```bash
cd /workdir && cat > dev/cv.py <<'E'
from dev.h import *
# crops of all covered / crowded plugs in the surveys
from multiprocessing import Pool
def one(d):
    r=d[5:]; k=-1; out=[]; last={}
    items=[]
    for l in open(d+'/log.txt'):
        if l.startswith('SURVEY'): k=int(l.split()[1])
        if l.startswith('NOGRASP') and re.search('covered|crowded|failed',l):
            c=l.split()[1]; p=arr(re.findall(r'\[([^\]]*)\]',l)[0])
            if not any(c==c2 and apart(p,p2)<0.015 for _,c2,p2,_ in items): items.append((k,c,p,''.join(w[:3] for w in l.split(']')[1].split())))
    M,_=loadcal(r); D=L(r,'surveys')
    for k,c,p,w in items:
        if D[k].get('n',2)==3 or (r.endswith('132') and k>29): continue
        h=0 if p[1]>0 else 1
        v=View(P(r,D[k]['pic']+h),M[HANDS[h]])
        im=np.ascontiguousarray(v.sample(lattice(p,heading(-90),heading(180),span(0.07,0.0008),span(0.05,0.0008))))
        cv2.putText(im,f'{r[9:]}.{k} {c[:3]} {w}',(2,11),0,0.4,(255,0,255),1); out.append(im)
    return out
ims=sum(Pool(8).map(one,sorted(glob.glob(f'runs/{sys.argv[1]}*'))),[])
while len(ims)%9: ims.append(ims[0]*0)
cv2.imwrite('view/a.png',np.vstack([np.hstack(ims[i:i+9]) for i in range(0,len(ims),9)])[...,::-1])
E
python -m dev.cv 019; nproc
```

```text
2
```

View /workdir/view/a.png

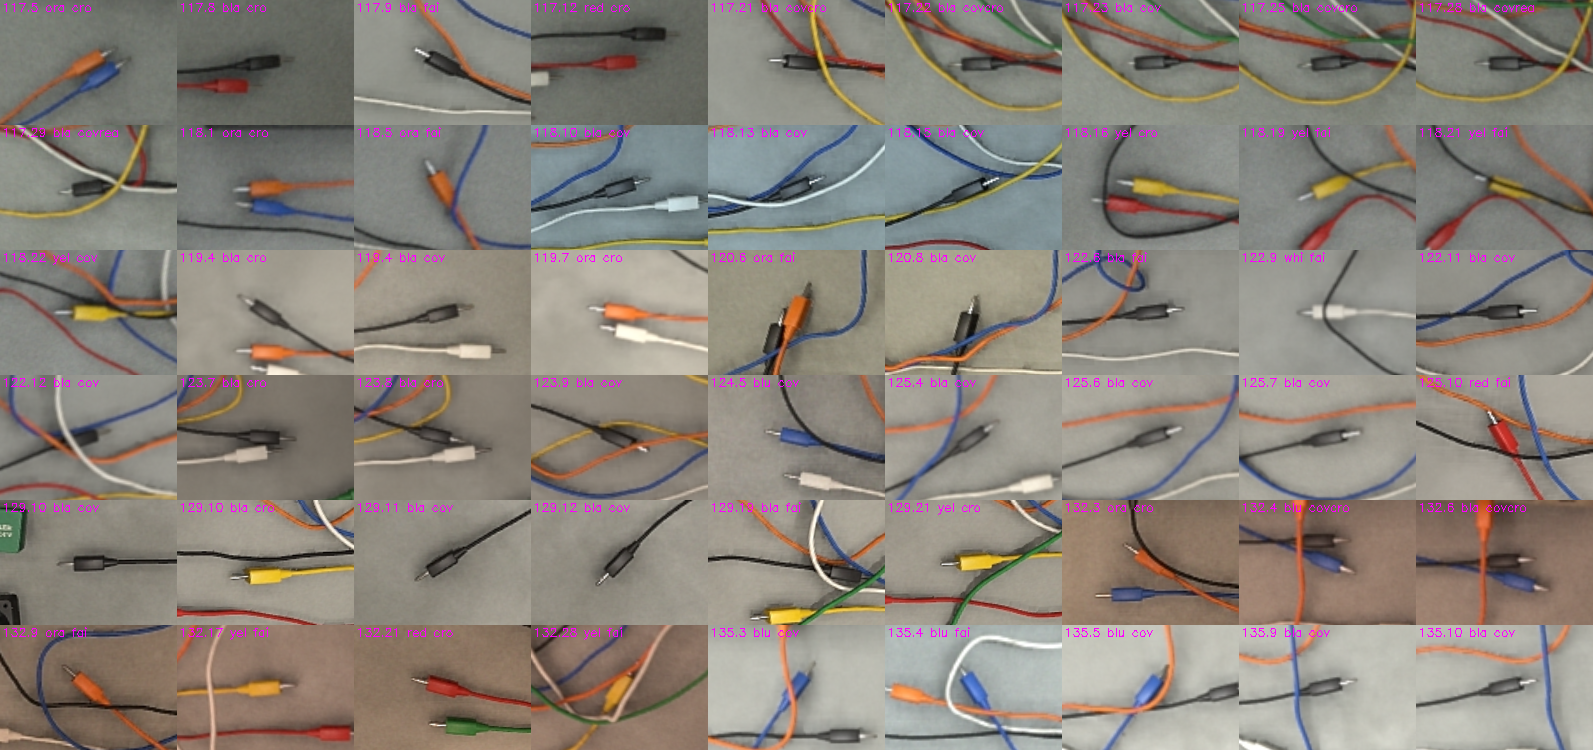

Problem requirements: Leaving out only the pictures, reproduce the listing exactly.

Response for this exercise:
```bash
cd /workdir && cat > dev/cv.py <<'E'
from dev.h import *
# crops of all covered / crowded plugs in the surveys
from multiprocessing import Pool
def one(d):
    r=d[5:]; k=-1; out=[]; last={}
    items=[]
    for l in open(d+'/log.txt'):
        if l.startswith('SURVEY'): k=int(l.split()[1])
        if l.startswith('NOGRASP') and re.search('covered|crowded|failed',l):
            c=l.split()[1]; p=arr(re.findall(r'\[([^\]]*)\]',l)[0])
            if not any(c==c2 and apart(p,p2)<0.015 for _,c2,p2,_ in items): items.append((k,c,p,''.join(w[:3] for w in l.split(']')[1].split())))
    M,_=loadcal(r); D=L(r,'surveys')
    for k,c,p,w in items:
        if D[k].get('n',2)==3 or (r.endswith('132') and k>29): continue
        h=0 if p[1]>0 else 1
        v=View(P(r,D[k]['pic']+h),M[HANDS[h]])
        im=np.ascontiguousarray(v.sample(lattice(p,heading(-90),heading(180),span(0.07,0.0008),span(0.05,0.0008))))
        cv2.putText(im,f'{r[9:]}.{k} {c[:3]} {w}',(2,11),0,0.4,(255,0,255),1); out.append(im)
    return out
ims=sum(Pool(8).map(one,sorted(glob.glob(f'runs/{sys.argv[1]}*'))),[])
while len(ims)%9: ims.append(ims[0]*0)
cv2.imwrite('view/a.png',np.vstack([np.hstack(ims[i:i+9]) for i in range(0,len(ims),9)])[...,::-1])
E
python -m dev.cv 019; nproc
```

```text
2
```

View /workdir/view/a.png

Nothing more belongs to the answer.